VU: (They are relieved) to know that there is a solution – that there are ways to help them – given the circumstances they may be going through. Most of them are very grateful when we do the awareness. One of the ladies, after the awareness program, said she was very happy that her husband was able to be at the same meeting as well. Because sometimes, when the husband approaches her and she’s reluctant, then the husband thinks, ‘well, this one may be seeing someone else.’ Because of what we go through — the symptoms. And for that lady, she said she was very happy because her husband was also there. Most of the time, when we go out to the communities, we do awareness for both men and women, so the husband also knows what is taking place in a woman’s body. Without that, he won’t know much — he won’t know what is happening in a woman’s life.

FT: What advice would you give about the importance of men and women understanding how changes in the body affect emotions, behaviour, and how we relate to each other?

VU: We know that male partners (only cease) to be intimate when they put their hands on their chest and things are no longer active. For women, however, when we reach a certain age — especially menopause — our body just feels like we don’t want to be intimate with our husbands. What we normally advise them is that during this time, we can also reach out to the health centre nearby — tell others — to have group discussions. But most of them, think it’s a taboo, and they feel they cannot express themselves.
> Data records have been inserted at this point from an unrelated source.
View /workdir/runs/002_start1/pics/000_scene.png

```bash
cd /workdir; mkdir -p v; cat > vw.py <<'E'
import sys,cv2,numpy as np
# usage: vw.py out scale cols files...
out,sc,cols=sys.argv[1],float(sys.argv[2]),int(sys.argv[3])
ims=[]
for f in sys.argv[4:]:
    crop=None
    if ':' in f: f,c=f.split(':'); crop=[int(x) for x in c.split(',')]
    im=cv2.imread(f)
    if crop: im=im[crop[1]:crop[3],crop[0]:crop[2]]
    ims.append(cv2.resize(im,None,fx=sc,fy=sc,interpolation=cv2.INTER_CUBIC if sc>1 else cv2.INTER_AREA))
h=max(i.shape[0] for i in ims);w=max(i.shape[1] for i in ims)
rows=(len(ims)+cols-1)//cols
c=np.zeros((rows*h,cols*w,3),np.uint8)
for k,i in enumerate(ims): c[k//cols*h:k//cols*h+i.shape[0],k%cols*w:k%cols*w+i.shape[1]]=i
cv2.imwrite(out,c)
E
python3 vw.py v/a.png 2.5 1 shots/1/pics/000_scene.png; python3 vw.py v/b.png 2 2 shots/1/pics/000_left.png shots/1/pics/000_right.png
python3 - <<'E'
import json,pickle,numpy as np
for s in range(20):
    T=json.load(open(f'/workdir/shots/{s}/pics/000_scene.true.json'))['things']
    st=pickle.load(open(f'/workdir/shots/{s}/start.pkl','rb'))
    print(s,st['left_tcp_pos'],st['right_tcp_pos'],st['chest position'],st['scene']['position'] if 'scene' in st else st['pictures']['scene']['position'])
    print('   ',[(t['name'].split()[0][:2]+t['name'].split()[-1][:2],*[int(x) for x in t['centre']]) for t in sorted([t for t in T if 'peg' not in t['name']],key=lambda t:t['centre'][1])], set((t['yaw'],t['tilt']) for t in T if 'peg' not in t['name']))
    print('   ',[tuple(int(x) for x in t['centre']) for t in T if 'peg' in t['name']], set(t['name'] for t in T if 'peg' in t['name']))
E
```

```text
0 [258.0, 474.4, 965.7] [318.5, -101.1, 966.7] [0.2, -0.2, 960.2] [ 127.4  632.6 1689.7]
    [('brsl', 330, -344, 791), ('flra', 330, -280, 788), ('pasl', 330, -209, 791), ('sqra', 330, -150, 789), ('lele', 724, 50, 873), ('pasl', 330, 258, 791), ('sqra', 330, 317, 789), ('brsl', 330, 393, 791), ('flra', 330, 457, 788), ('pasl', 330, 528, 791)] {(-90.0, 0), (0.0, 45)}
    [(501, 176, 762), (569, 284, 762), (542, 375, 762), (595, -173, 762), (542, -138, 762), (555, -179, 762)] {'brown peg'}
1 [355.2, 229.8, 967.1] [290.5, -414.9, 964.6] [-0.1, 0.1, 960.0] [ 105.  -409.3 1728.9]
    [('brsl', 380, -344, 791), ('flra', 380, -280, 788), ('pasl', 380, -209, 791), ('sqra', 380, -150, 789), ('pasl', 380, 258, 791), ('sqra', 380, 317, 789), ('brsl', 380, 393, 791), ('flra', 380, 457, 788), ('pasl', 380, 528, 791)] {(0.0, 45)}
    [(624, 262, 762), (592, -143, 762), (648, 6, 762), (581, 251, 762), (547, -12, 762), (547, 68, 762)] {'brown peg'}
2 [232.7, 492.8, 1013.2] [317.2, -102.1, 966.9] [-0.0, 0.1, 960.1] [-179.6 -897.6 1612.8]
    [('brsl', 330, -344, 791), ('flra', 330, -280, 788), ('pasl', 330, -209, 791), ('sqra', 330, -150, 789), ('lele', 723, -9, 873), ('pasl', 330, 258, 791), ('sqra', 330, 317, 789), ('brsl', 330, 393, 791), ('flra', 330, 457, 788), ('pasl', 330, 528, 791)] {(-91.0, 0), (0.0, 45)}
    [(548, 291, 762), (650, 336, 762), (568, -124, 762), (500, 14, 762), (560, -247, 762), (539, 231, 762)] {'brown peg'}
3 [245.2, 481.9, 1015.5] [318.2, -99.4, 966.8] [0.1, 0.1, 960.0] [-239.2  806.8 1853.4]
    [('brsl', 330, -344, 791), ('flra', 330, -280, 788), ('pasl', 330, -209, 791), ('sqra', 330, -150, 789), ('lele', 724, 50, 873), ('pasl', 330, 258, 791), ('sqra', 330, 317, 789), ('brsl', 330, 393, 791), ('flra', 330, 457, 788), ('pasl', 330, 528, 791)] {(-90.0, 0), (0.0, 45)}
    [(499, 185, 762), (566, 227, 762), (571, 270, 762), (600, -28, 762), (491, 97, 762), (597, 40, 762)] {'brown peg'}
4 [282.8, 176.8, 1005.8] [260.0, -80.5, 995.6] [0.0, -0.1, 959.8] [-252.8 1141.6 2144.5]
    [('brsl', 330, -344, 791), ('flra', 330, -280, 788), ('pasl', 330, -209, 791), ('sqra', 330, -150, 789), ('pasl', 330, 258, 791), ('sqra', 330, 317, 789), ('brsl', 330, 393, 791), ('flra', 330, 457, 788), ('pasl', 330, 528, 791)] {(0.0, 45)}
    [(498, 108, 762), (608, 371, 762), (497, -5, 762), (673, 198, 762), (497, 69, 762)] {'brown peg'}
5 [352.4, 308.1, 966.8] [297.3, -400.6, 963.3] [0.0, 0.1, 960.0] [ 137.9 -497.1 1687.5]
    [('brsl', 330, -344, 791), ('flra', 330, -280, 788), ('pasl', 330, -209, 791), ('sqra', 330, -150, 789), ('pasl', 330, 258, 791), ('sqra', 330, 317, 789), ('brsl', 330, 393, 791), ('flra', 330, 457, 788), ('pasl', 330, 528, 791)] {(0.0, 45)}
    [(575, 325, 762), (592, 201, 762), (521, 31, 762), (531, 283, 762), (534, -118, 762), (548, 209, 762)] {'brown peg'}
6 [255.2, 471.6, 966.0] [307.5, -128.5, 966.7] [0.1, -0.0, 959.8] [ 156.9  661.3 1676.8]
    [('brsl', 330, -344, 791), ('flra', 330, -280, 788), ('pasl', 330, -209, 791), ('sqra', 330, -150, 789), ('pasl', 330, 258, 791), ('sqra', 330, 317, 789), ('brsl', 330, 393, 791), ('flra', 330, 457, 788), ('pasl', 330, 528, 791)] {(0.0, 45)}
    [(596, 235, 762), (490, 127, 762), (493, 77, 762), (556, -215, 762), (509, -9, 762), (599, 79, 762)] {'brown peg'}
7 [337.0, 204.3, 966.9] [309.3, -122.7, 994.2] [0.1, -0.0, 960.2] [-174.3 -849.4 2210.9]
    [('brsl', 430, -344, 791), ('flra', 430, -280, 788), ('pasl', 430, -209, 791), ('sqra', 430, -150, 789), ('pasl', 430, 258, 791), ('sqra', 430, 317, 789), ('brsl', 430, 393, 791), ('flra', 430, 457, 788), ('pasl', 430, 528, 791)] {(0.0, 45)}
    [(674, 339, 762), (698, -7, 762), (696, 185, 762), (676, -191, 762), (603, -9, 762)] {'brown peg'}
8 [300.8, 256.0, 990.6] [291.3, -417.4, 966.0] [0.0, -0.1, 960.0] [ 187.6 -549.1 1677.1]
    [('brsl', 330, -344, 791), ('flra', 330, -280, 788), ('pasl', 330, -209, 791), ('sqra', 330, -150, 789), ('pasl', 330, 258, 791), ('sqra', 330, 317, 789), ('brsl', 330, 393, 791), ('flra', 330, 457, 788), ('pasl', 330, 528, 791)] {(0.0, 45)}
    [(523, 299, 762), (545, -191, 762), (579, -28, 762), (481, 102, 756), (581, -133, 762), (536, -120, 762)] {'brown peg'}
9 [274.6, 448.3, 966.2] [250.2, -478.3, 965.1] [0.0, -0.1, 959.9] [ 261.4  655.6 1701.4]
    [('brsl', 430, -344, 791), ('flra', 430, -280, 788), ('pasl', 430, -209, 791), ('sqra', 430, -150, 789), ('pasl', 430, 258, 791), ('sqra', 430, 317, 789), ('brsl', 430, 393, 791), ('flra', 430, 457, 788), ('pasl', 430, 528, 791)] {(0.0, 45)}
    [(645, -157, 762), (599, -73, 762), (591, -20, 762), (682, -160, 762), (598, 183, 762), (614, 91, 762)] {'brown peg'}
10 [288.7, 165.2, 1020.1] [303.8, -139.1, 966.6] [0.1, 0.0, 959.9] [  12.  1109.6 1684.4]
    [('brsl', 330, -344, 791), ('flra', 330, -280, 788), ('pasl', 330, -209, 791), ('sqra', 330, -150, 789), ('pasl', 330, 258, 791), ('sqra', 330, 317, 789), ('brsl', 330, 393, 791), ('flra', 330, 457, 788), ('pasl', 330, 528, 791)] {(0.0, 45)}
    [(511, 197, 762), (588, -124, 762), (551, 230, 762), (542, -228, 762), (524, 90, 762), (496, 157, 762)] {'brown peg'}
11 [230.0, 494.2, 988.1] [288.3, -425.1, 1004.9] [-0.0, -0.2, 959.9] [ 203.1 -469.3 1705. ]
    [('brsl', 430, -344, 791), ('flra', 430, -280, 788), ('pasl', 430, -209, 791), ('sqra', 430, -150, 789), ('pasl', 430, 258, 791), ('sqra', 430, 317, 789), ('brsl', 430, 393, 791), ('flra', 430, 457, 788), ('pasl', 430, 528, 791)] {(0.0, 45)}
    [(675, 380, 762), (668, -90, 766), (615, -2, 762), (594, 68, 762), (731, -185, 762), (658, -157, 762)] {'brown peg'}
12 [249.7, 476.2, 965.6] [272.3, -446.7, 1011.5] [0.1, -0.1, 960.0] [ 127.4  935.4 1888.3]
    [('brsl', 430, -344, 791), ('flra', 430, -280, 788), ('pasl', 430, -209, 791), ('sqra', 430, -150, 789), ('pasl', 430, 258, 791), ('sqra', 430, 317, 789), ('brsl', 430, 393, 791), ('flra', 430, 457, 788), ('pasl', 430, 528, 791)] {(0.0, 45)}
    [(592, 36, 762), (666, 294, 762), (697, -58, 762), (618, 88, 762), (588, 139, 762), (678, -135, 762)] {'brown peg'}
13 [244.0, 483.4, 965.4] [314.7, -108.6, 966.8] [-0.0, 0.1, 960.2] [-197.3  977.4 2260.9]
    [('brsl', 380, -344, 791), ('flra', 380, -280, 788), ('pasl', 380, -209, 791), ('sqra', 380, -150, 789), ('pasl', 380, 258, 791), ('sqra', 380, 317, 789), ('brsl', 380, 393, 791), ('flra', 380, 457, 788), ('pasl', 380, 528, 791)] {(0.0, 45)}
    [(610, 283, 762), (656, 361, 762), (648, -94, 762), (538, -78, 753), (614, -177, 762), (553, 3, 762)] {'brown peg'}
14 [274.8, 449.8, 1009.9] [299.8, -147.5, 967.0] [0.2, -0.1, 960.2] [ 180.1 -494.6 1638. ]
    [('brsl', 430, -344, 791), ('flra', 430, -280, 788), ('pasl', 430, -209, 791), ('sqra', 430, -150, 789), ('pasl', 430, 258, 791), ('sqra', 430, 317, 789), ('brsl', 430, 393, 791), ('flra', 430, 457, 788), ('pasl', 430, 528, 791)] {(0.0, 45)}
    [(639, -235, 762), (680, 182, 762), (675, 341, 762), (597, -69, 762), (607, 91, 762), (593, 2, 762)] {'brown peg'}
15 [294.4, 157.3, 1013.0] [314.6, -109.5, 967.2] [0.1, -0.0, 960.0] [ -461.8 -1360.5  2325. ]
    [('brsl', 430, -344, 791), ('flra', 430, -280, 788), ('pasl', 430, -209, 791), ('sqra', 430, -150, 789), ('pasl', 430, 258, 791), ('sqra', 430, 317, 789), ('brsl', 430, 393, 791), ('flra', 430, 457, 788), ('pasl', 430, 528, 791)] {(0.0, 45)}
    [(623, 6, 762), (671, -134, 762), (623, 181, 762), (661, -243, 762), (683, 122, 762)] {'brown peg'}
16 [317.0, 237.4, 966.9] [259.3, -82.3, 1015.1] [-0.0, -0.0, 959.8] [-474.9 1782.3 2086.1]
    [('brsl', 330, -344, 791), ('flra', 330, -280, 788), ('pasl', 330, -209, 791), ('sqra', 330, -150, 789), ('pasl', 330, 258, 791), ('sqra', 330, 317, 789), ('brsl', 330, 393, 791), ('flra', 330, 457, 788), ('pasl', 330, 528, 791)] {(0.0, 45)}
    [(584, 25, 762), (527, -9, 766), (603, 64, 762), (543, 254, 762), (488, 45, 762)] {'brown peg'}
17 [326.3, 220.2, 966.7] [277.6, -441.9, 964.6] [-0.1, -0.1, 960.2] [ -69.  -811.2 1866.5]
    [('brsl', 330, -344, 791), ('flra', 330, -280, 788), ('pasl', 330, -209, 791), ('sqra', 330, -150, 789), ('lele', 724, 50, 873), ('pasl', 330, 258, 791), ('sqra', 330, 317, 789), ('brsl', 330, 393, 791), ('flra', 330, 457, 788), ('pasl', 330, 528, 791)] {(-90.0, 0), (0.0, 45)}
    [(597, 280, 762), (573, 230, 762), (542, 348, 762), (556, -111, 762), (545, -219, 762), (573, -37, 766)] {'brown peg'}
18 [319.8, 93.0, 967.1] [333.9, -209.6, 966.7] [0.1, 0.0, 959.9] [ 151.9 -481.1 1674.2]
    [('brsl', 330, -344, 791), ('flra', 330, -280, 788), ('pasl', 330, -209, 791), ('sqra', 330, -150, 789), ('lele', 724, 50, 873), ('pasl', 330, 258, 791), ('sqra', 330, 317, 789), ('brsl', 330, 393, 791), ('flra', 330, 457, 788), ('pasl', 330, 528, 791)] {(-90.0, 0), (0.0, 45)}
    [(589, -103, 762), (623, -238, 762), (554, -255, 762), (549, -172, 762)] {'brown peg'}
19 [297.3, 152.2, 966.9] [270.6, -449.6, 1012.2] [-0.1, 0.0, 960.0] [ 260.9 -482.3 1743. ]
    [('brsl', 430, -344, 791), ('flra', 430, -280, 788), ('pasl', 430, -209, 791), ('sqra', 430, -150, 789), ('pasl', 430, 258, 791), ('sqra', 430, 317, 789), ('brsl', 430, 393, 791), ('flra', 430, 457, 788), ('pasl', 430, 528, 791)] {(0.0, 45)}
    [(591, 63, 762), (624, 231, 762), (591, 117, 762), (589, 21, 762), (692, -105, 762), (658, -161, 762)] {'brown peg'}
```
I think the best thing is for both men and women to come together for awareness programs.

FT: In terms of statistics, would MSP have any data on the number of women who have asked about menopause or the support provided to women in relation to menopause?

VU: I’m sorry, we don’t have that right now.

FT: Is andropause also on MSP’s radar or are there plans to include it in the conversation so that men also understand this affects them too?

VU: For andropause, it’s the first time for me (to hear of it)… when I saw your questionnaire. And yes, I think it is a good thing that we can accommodate this in our outreach program as well so men are not left behind when we talk about menopause — we can also address andropause. I would say we need to create more awareness on this subject so that both men and women know what is happening in the body.